ワクチン接種、サージカルマスクの着用でインフルエンザ感染を予防

12月までにワクチン接種を受ける

インフルエンザ流行時に医師や看護師をはじめとする医療従事者が注意しなければならないことは、医療従事者自身がインフルエンザに罹患しないようにすること、医療機関に入院・通院する患者や他の医療従事者にインフルエンザの感染が拡がらないようにすることの2点となります。

医療従事者自身の感染を予防するためには、日頃の体調管理、ワクチン接種、サージカルマスクの着用、手洗いの励行などによる飛沫・接触感染予防策が基本といなります。

患者や他の医療従事者等への感染防止対策としては、感染源の患者の隔離も含めた飛沫・接触感染予防策、感染源となる可能性のある医療従事者の出勤停止などが重要となります。

季節性インフルエンザの有効性に関する報告は多くありますが、アメリカ疾病予防管理センター(CDC)の調査によると、一般に健康成人に不活化インフルエンザHAワクチンを接種した場合の感染防止効果率は、60〜90%とされています。施設内の高齢者における発症予防効果は30〜40%低下しますが、肺炎や入院を防止する効果は50%、脂肪の予防効果は80%みられたと報告されています。また国内で実施された健康成人を対象とした臨床試験では、1回のワクチン接種により、70%以上で有効レベル以上の抗体価の上昇が確認されています。

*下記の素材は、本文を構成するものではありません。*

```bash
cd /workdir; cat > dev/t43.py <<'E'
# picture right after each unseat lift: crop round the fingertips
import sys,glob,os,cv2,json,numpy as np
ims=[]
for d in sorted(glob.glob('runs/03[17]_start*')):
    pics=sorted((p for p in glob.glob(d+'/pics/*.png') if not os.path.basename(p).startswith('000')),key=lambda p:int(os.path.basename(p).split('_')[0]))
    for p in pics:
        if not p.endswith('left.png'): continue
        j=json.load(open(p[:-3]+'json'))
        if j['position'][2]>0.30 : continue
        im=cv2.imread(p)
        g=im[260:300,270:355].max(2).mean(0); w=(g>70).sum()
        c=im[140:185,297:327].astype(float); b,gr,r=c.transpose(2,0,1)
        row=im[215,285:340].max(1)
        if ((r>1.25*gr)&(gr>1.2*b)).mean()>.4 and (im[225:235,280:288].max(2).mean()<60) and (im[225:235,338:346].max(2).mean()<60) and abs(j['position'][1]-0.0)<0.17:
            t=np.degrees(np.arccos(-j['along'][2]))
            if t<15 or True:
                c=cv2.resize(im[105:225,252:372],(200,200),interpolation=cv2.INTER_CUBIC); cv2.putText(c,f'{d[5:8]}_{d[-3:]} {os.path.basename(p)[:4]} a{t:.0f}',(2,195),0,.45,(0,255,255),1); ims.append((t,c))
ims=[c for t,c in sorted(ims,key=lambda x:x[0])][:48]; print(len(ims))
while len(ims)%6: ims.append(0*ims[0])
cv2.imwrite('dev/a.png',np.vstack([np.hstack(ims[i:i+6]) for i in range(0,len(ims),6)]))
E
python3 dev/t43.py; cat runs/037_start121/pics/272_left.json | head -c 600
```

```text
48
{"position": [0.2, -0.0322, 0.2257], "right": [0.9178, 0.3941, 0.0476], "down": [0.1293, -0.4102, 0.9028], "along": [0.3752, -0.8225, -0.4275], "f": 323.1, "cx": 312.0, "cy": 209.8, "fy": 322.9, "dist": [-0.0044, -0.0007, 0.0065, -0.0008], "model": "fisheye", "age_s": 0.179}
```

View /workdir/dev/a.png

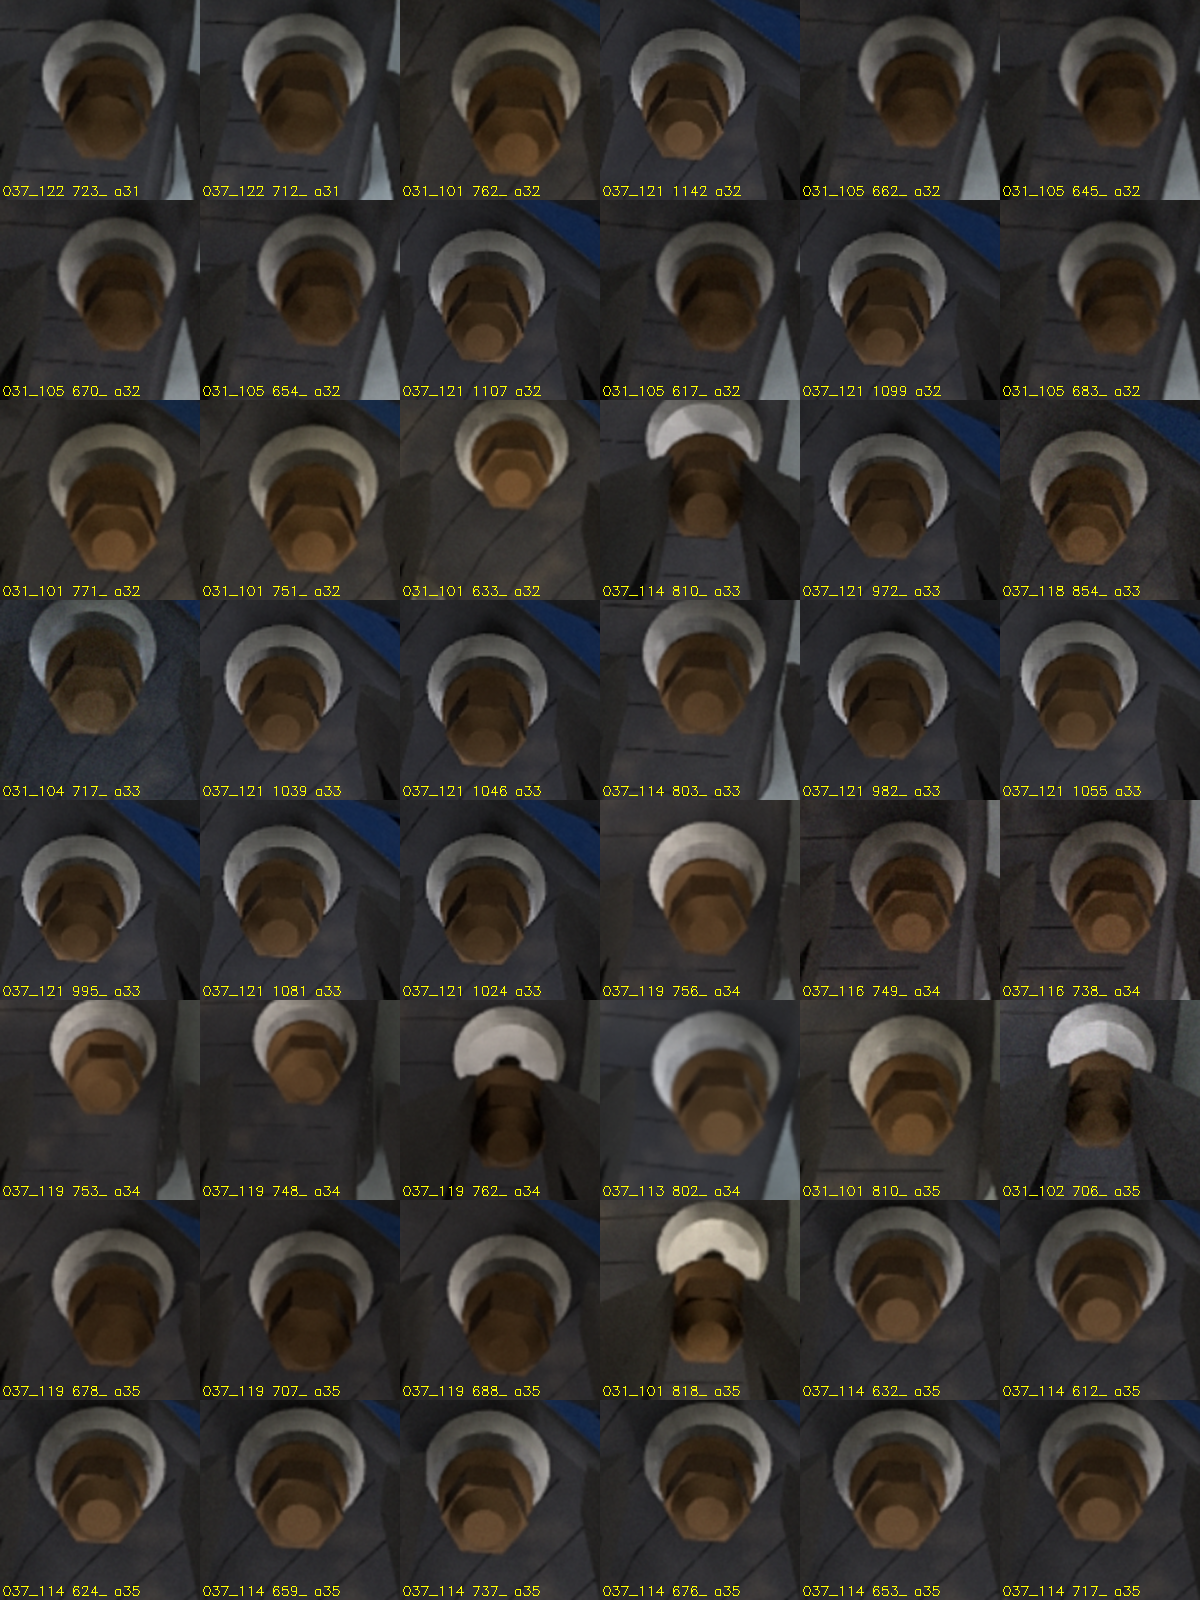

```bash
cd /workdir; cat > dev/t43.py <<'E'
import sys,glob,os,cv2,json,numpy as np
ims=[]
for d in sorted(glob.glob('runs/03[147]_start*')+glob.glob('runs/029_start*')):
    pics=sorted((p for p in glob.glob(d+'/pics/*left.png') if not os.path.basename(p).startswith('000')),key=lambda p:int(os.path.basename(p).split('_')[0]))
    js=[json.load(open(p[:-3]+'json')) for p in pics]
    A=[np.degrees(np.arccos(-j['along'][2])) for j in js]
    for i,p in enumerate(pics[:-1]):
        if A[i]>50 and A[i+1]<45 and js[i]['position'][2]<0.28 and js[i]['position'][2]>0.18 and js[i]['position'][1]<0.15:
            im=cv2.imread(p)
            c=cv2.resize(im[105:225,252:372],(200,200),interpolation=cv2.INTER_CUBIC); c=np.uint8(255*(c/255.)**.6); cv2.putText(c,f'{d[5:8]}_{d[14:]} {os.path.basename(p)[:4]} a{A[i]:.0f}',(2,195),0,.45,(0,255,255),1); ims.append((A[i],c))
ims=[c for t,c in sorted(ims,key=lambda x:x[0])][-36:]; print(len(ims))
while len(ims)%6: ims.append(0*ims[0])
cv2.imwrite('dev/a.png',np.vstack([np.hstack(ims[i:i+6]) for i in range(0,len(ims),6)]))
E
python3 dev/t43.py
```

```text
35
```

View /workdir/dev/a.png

一方、インフルエンザの場合、発症する1日前から鼻汁中にウイルスの排出が認められ感染性を有するため、感染防止対策を発症者のみに実施しても、感染の拡大を防ぐことはできません。タミフルやリレンザ等のインフルエンザ治療薬も実用化されていますが、感染前にワクチンで予防することが最も有効な防御手段です。

特にインフルエンザ患者と接触するリスクの高い医師や看護師は、自身への職業感染防止、患者や他の職員の施設内感染防止、インフルエンザ罹患による欠勤を防止するためにも、積極的にワクチンを受けることが推奨されます。日常診療で患者との接触リスクが低い医師であっても、冬にインフルエンザ予防接種 バイトや病棟管理、病棟回診を非常勤で行っている場合には、ワクチン接種を受けたほうが無難です。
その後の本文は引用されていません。